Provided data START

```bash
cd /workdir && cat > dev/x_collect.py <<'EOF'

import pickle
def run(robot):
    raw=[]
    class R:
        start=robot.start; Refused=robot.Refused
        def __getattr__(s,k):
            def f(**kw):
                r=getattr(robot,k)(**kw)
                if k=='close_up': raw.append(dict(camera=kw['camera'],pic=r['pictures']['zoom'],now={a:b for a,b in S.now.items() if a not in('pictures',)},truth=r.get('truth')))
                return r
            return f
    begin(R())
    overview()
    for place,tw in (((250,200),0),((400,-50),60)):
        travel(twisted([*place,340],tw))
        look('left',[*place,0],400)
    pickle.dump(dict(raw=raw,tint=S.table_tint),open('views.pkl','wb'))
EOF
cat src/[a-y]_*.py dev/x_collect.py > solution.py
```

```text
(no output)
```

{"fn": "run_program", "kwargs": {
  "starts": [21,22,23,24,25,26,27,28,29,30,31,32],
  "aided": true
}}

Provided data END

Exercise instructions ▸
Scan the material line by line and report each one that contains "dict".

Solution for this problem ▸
                if k=='close_up': raw.append(dict(camera=kw['camera'],pic=r['pictures']['zoom'],now={a:b for a,b in S.now.items() if a not in('pictures',)},truth=r.get('truth')))
    pickle.dump(dict(raw=raw,tint=S.table_tint),open('views.pkl','wb'))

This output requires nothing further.